The Videat Method could capture almost every aspect of a memory: from the specific taste of a lollipop licked 20 years ago, to the prickling texture of a grass field frolicked in only weeks in the past. The only detail inaccessible to the user was the stream of thought of the original moment: the internal conversation ringing within the memory’s donor. But emotions left a traceable mark, an echo that could be captured within the emerald liquid. In that moment, as the young man stared absentmindedly at his ceiling, through Jeremiah’s body, Dr. Morrisey felt fear. He felt himself flooding with an unpronounceable terror he had never experienced. His brain rattled with a flavor of anxiety it had never known. Had he been anywhere else, it would have crippled him, paralyzing him on the spot. But it wasn’t his body that had to carry this burden.
“You sure about Glimpses, Jon?” Jeremiah asked, with a casual tone which betrayed none of the mammoth waves of dread that infested his chest. “You really think we can do something here? I want mastery over memory. I want to let people relive any moment they want, as many times as they want. It could be the key to rearranging broken minds. I want to help people like your sister … people like my mother. I want the concept of forgetting—”
“To be forgotten. Yes.” Jonah squeezed his friend’s shoulder. “I think that if anyone can do it, it’s you. And I mean that.”
“If anyone can do it,” Jeremiah said, “it’s us.”
And the memory began to disintegrate.
* * *
“What did you see? Jon, answer me dammit. What did he show you?”
Dr. Morrisey had come to, slowly. He never grew accustomed to the feeling of surrendering your body and then claiming it back. The side-effects, or “hangover” given by Videat didn’t usually manifest until one had gone to sleep, so the doctor gradually began to feel like his usual self, but he couldn’t help his mind from wandering. His eyes were set on the remaining three vials, but his vision was set somewhere else; past the syringes, far beyond the walls of the janitor closet. His thoughts circled the scarring episode of fright that had afflicted him—or rather, Jeremiah—earlier. He searched his own memories fervently, trying to find any evidence of this underlying, parasitic terror in the moments he shared with his best friend. But he found nothing.

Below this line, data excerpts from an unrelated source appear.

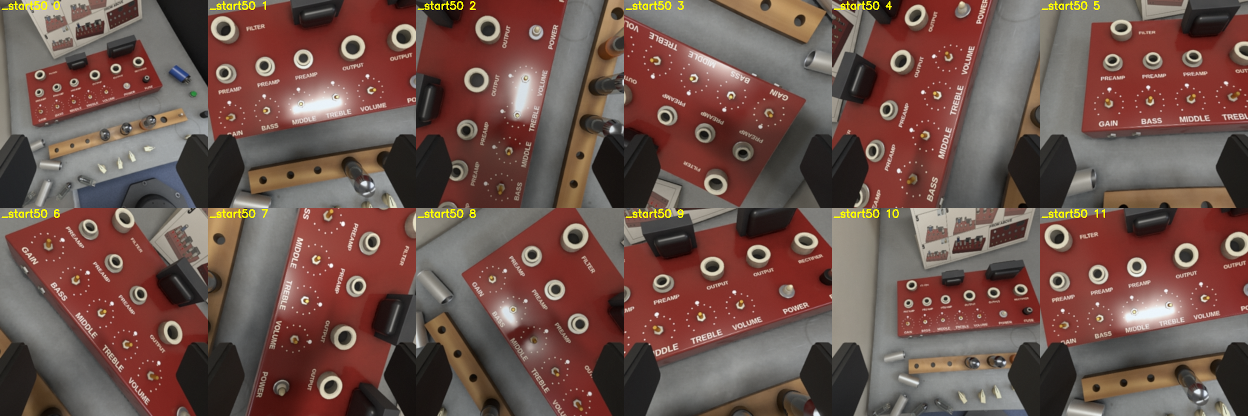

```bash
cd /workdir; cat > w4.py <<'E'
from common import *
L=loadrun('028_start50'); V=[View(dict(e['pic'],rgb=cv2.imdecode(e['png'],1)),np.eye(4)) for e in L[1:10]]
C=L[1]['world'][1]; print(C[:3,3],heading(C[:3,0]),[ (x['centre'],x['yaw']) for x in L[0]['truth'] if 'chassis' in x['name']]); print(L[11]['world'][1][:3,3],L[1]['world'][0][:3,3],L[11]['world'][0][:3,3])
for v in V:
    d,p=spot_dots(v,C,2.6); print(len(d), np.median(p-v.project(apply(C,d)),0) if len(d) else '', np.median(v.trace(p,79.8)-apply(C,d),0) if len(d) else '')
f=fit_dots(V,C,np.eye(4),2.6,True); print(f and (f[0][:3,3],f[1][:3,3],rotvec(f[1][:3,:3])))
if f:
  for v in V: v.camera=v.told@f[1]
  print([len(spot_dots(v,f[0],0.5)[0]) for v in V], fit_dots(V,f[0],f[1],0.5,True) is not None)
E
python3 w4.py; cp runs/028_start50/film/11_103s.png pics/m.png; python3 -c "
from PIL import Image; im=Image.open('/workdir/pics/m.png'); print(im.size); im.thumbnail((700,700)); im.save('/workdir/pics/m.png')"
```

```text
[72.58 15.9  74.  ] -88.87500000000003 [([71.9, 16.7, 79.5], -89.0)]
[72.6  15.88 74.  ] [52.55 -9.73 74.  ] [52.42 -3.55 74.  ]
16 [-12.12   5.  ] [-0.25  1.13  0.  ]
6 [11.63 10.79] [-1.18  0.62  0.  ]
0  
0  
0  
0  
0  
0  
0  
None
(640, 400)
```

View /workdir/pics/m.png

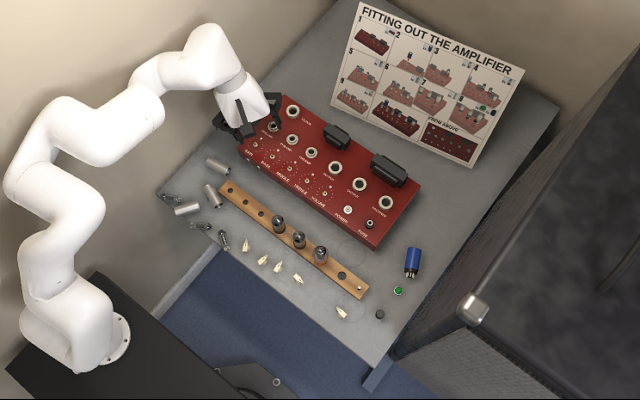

“It was just …” The doctor’s words were light and brittle.“… a conversation we had back when we were at UCLA. I don’t know what he’s trying to say yet, before you ask.” The doctor reached towards the box of memories.
“What are you doing?”
“What does it look like I am doing? I’m going for the second one.”
“Already?”
“You want me to stop now, Barbara?”
“No but, Jon—”
Before the doctor had a chance to regret his determination, he stabbed another Videat into his left arm. He lacked the finesse and care of his first injection, but the fluorescent liquid slid into his vein all the same, enveloping the left side of the doctor’s body in a blinking, green light. As he returned to the emerald limbo, the doctor’s mind kept replaying the same observation over and over, as if a realization had been etched into the inside of his eyelids: inescapable, even in the dark.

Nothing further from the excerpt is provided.